Re: Possible BofF question -- I18n

[Date Prev][Date Next][Thread Prev][Thread Next][Date Index][Thread Index]

 





On 6/4/2018 10:50 PM, Barry Leiba wrote:

.. a long list of questions, such as
- we say that "nicolas" is not equivalent to "nicolás"
- but we say that "nicolás" *is* equivalent to "nicola´s", and we
handle this using normalization
- does that mean that it's OK to have "nicolas" and "nicolás" as two
different usernames assigned to two different users?
- if yes, how do we deal with the human interface issues involved?
What happens if the human identified as "nicolás" uses an input
mechanism that doesn't have a way to enter "á"?  How can he log in?
- if no, how do we make sure (in an automated way) that we don't make
that assignment?
- does the answer change if "nicolás" is a domain name instead of a username?
- does the answer change if "nicolás" is a *password*?
- and what about "nicolàs"?  and "nicolâs"?  and "nicoläs"?
- what about "nicolаs" (that's a Cyrillic character in the penultimate
position)?
- what about "nicolαs" (that's a Greek character in the penultimate position)?
- what about other Unicode characters that look like "a", either
exactly (as with Cyrillic) or closely (as with Greek)?
- what about handling of "ä" vs "ae"?  Do we want to avoid assigning
"käse" and "kaese" as distinct usernames?  Does the answer to this
differ depending upon whether the language is German (where using "ae"
to represent "ä" is common) or Swedish (where it is not)?

When I look at these questions, I can't help thinking that we are trying to deal with human interface issues at the wrong layer. Or rather, that there are some layers at which the human interface issues are paramount, and some layers at which it is much better to deal with binary strings.

For example, if I were writing a mail UI, I would be very concerned with the representation of names and other strings. But then I would have tools. I can consult with interaction designers, I can run the proposed UI designs through user panels, I can design specific UI for specific subsets of users, I can get feedback from beta users, I can analyze the telemetry, I can push software updates to fix my inevitable mistakes.

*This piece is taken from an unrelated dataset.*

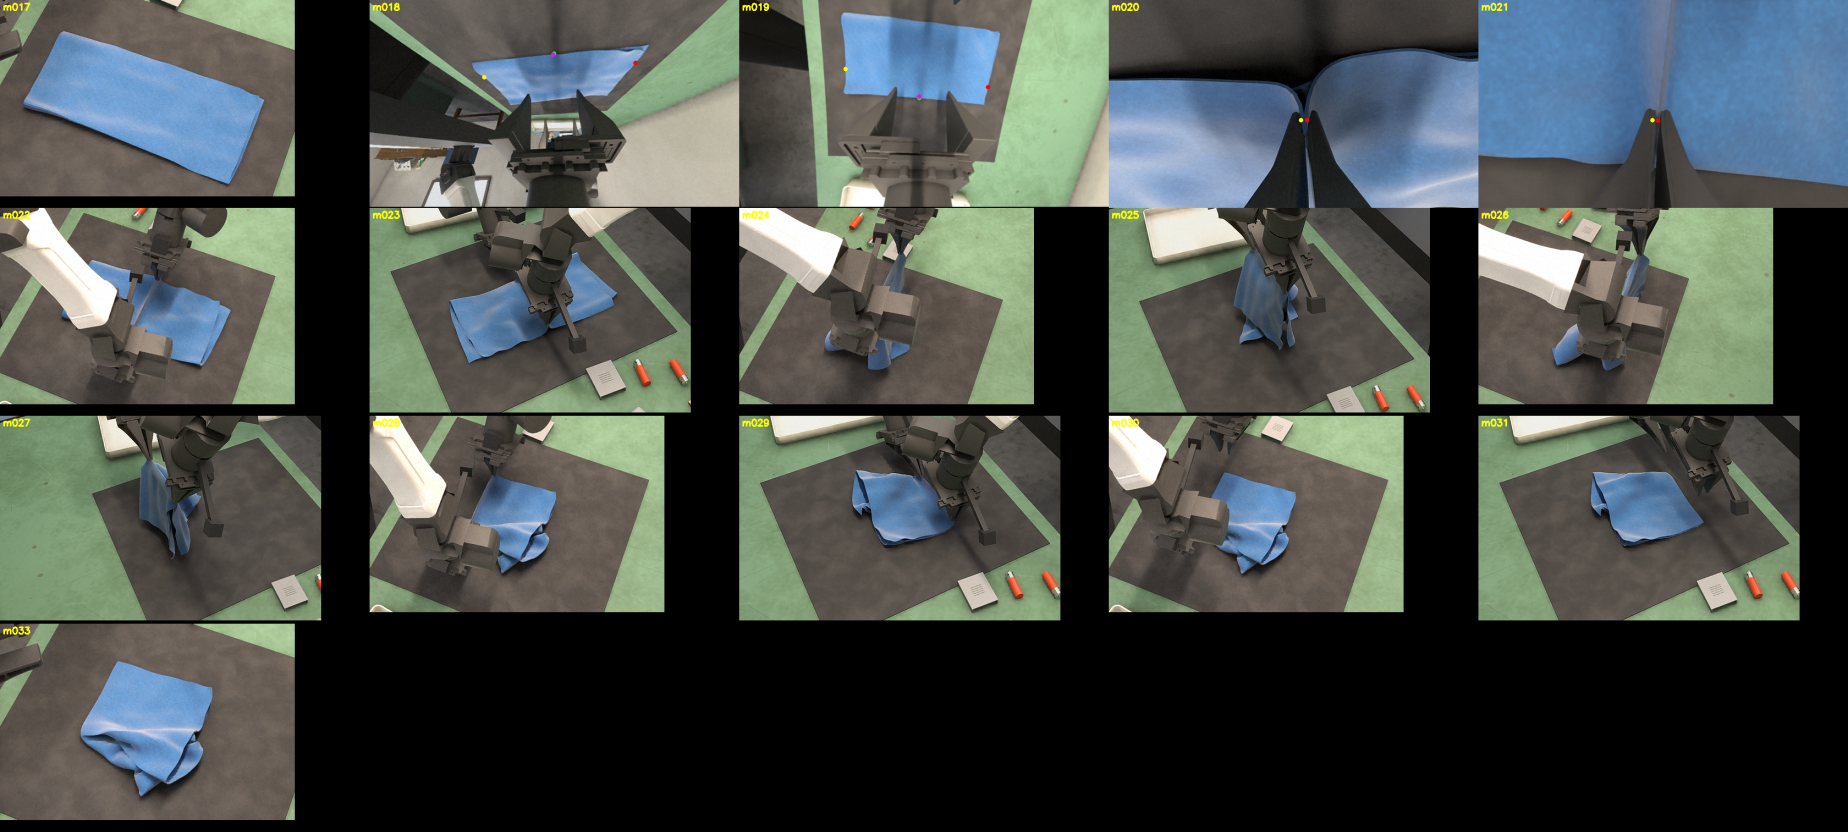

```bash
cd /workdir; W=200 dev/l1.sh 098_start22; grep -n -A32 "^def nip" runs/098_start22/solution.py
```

On the other hand, I am writing an SMTP MTA, a DNS recursive resolver, or a SIP server, I don't have any of those tools at my disposal. My server is suppose to exactly implement the specified protocol. I will only get indirect feedback from users who maybe are not even aware of the server's presence. I will get telemetry about my server's performance, but I won't be able to measure the level of befuddlement of the users whose packets were processed.

Forty years ago, we started a path on a slippery slope with a basic normalization process -- considering lower and upper case letters as equivalent. That was probably justified by the hardware of the time, when some devices could only produce upper case letters, something like the Telex alphabet. But we slipped on the slope with enthusiasm, embedding case insensitive comparisons in all kind of protocols, and then attempting to extend the concept piecemeal to a variety of languages.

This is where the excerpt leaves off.